Former New Mexico governor Gary Johnson, running for the Presidential nomination of the Libertarian Party, wrote on Facebook:

In a nationally-televised debate among three of the Libertarian candidates for President (A debate that should, by the way, have been more inclusive of all the candidates.), a highly unlikely hypothetical question was raised about whether a Jewish baker has the right to refuse to serve a Nazi sympathizer asking for a “Nazi cake”. I responded to that question in the legal context of whether a public business has the right to refuse to serve a member of the public, as distasteful as it might be.

The simple answer to that question is, whether all like it or not, U.S. law has recognized the principle of public accommodation for more than 100 years: The principle that, when a business opens its doors to the public, that business enters into an implied contract to serve ALL of the public. Further, when that business voluntarily opens its doors, the owners voluntarily agree to adhere to applicable laws and regulations — whether they like those laws or not.

I have dealt with this issue on this blog before, but perhaps it’s worth restating.

First, where does Johnson come up with the implied contract? I don’t see it. Couldn’t it just as easily be that there’s no implied contract.

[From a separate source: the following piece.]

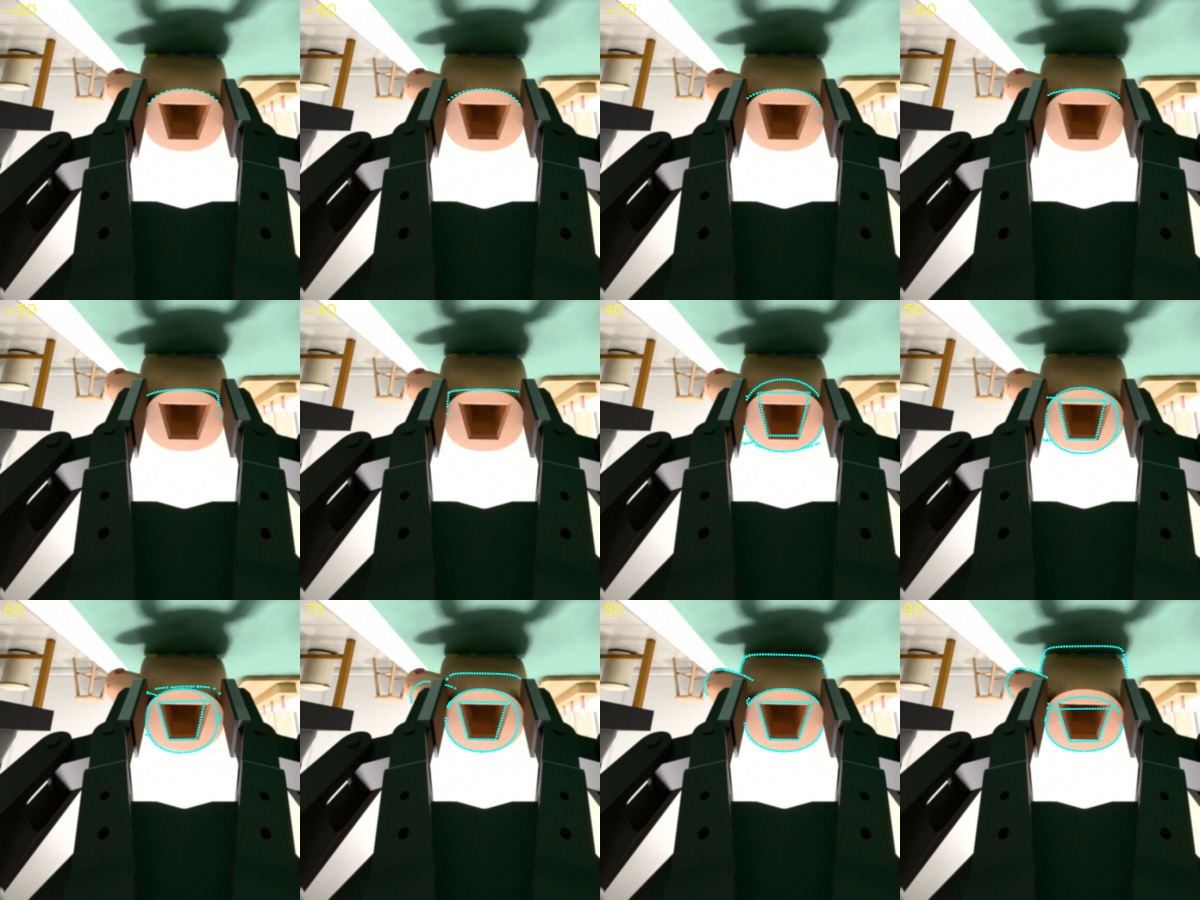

Second, and more important, let’s say there is an implied contract. It is implied only if the business does not address the issue. That is, the only way to conclude that there is an implied contract is if the business does not specifically say that it will refuse to serve certain people. If the business makes that statement, one can hardly imply a contract that contradicts that statement.

As I wrote when I challenged economist Michael Munger’s similar claim about public accommodation:

On the other hand, there is a way out of the apparent “implied contract.” That way is to make the implied contract the default. That is, unless the business states differently, there is an implied contract. I don’t think that’s as good as my solution of complete freedom of association, but it’s not terrible. Then a business can say, “We reserve the right not to deal with heterosexuals” or “we reserve the right not to deal with homosexuals” or “we reserve the right not to deal with black people” or “we reserve the right not to deal with people who hate black people.” That business would then take the risk of losing customers who disagree. And so be it.

By the way, a lively debate, and one of the better ones on this blog, ensued.

So my question to Gary Johnson is this:
My solution seems to accommodate your idea of an implied contract while still protecting the rights of people who feel strongly about whom they want to do business with. What do you think of it?

Johnson also raises a new issue at the end of the quoted comment, one that is much broader than the issue of freedom of association. Recall that he writes:

Further, when that business voluntarily opens its doors, the owners voluntarily agree to adhere to applicable laws and regulations — whether they like those laws or not.

I don’t get the “voluntarily agree” part. When a business opens its doors, it has to adhere to applicable laws and regulations. I get that. But “voluntarily agree?” Where does that come from?

Notice also what his reasoning would imply about a different era. In many parts of the South, before the Civil Rights Act, businesses were forced to discriminate on racial grounds. Streetcar companies were a famous example. In South Africa during Apartheid, the government made it difficult for mining companies to hire black people. Were Johnson to follow his own reasoning, he would need to claim that businesses in the South and mining companies in South Africa “voluntarily agreed” to discriminate. Would Johnson follow his own reasoning?